Experimental comparison of the effect of the structure on MZI fiber gas sensor performance

Abstract

A compact refractive index (RI) sensor, based on Mach Zehnder Interferometer (MZI), was developed for high sensitive detection and measurement of gases using Single Mode Fiber (SMF), Photonic Crystal Fiber (PCF), and Hollow-Core Photonic Crystal Fibers (HC-PCF). The device was constructed by placing a short stub of sensing element fiber between a lead-in and a lead-out single mode fiber (SMF) with an air-gap at each interface. Three MZIs were fabricated using 4 mm stub of PCF, 10 µm HC-PCF and 20 µm HC-PCF as the sensing element, and performance of these sensors were compared. The gas sample was able to effectively fill the air gaps between fibers.

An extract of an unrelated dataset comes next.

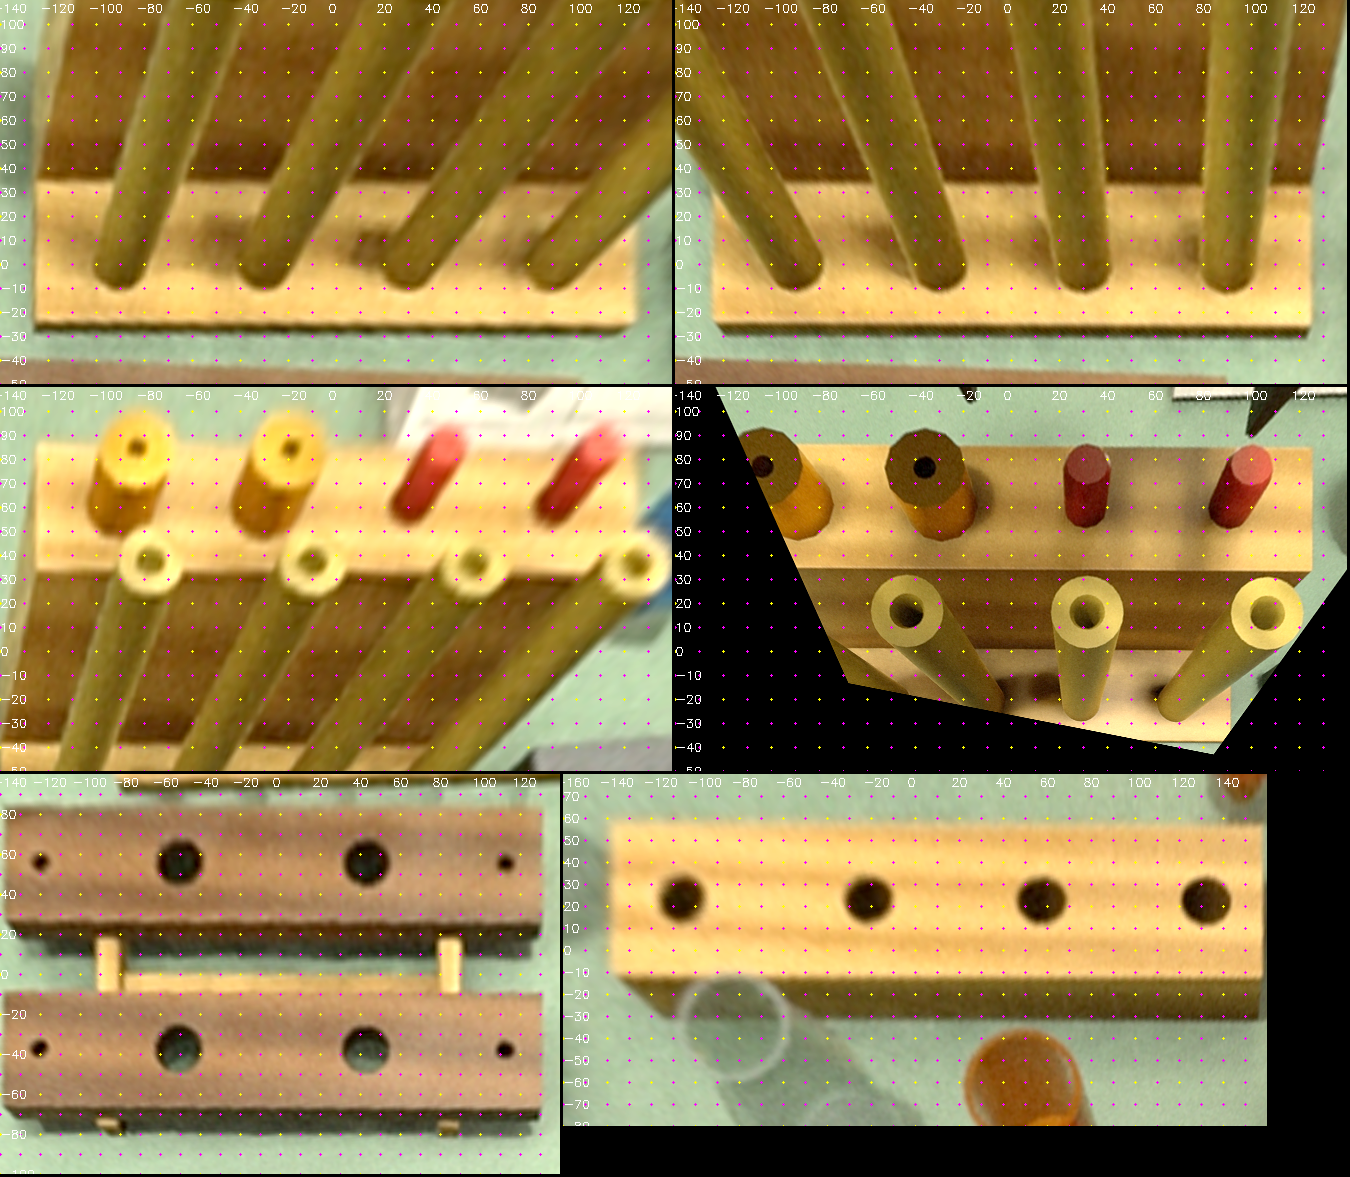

Using PCF and HC-PCF as the sensing element provides a great opportunity for gas sensing because of the possibility of a stronger interaction between the light and gas molecules. Additionally, gas molecules penetrate the cavities within the air holes of photonic crystal fibers. The resulting fiber sensors were able to measure the RI of the gas filled cavity and showed excellent sensitivity to helium, methane, and carbon dioxide. The highest RI sensitivity of 3210 nm/RIU was demonstrated in the RI range of 1.0000347 – 1.000449 for a sensor with 4 mm length of 10 µm HC-PCF. The cyclic tests show great measurement repeatability of different gases. Response and recovery times were found for these MZIs. It was concluded that 20 µm HC-PCF sensor has the lowest and the PCF sensor has the highest response/recovery time. This study shows that sensors fabricated by the proposed method have good potential for detecting and quantifying pure gases. Additionally, they are highly sensitive to low percentages of methane and CO2 which is suitable for greenhouse gas measurement.